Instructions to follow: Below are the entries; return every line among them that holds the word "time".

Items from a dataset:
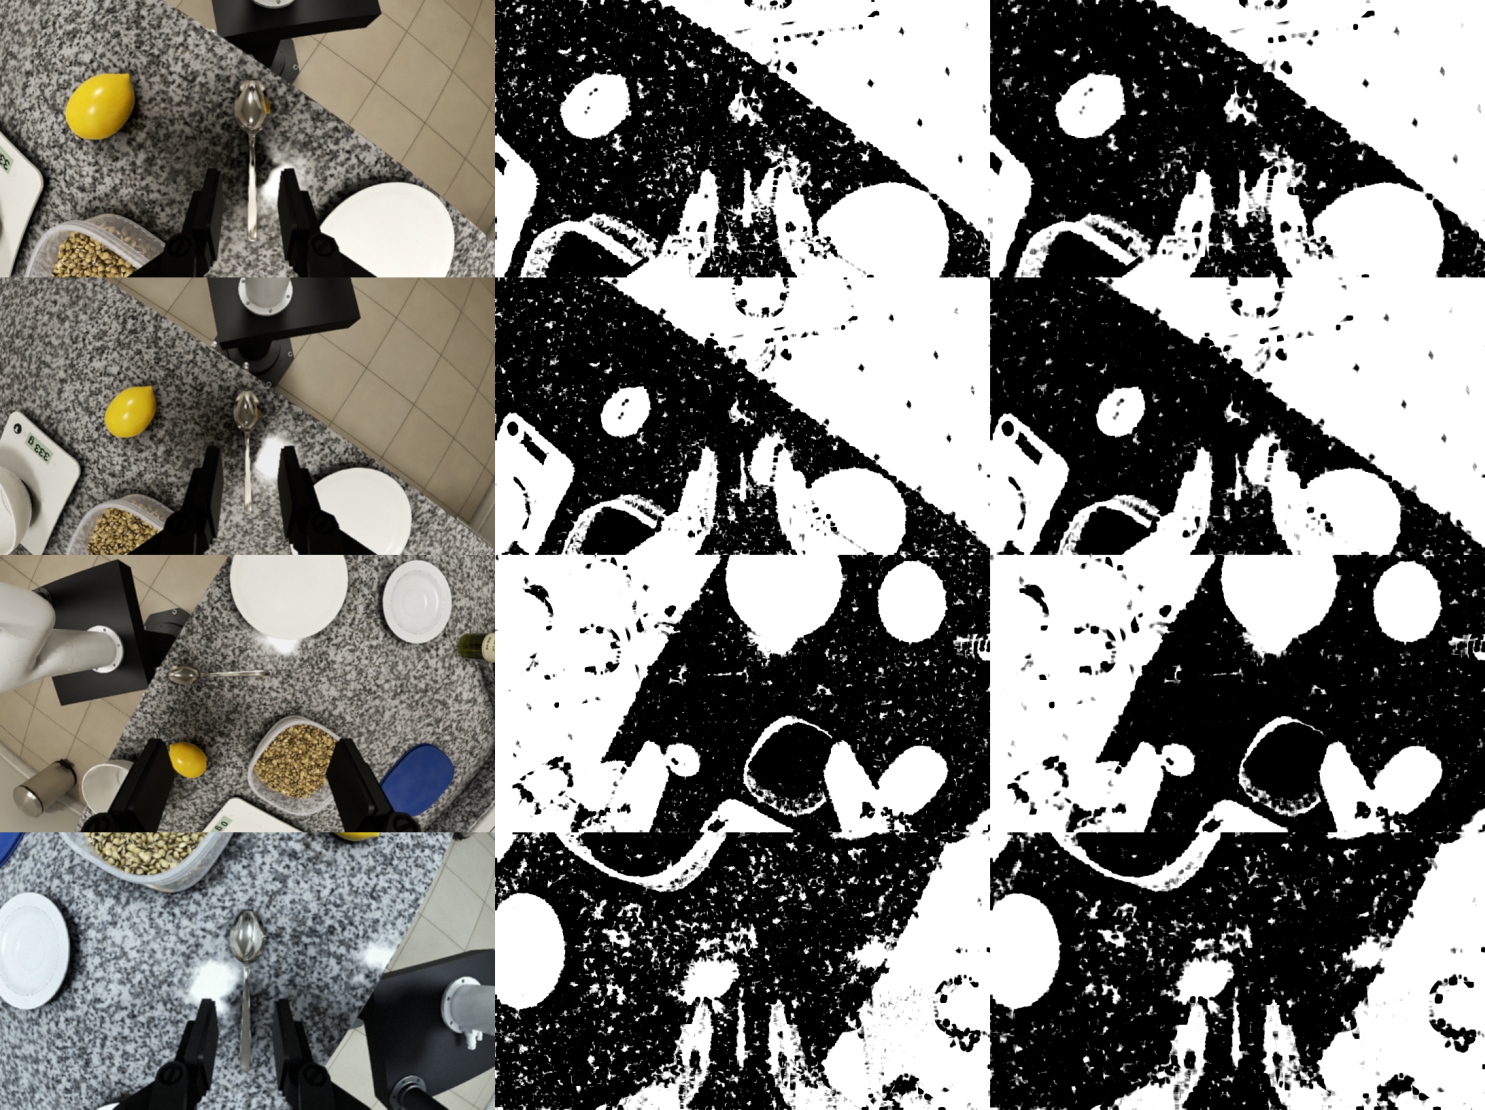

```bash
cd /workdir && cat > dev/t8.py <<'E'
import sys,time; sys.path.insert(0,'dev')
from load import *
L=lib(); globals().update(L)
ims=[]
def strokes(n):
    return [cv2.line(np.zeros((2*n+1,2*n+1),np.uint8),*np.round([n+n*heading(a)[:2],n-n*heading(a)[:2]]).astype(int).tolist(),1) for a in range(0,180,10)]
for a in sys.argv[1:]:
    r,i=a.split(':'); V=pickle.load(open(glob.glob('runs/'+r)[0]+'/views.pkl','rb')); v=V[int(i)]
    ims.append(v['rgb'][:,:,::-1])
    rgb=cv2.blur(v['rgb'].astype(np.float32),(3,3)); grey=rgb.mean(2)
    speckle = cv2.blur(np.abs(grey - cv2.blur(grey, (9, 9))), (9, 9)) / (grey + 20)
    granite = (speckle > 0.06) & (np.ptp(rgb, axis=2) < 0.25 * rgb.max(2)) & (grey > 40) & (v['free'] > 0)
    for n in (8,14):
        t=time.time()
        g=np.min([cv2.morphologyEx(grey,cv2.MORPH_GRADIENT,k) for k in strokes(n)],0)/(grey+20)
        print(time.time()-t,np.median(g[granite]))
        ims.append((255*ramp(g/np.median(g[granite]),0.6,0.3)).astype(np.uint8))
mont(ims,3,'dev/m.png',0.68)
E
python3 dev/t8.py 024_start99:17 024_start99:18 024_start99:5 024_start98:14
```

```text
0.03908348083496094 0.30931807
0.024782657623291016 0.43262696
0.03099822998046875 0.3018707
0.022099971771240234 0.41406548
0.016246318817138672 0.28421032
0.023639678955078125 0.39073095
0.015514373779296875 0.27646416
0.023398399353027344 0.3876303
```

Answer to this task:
import sys,time; sys.path.insert(0,'dev')
        t=time.time()
        print(time.time()-t,np.median(g[granite]))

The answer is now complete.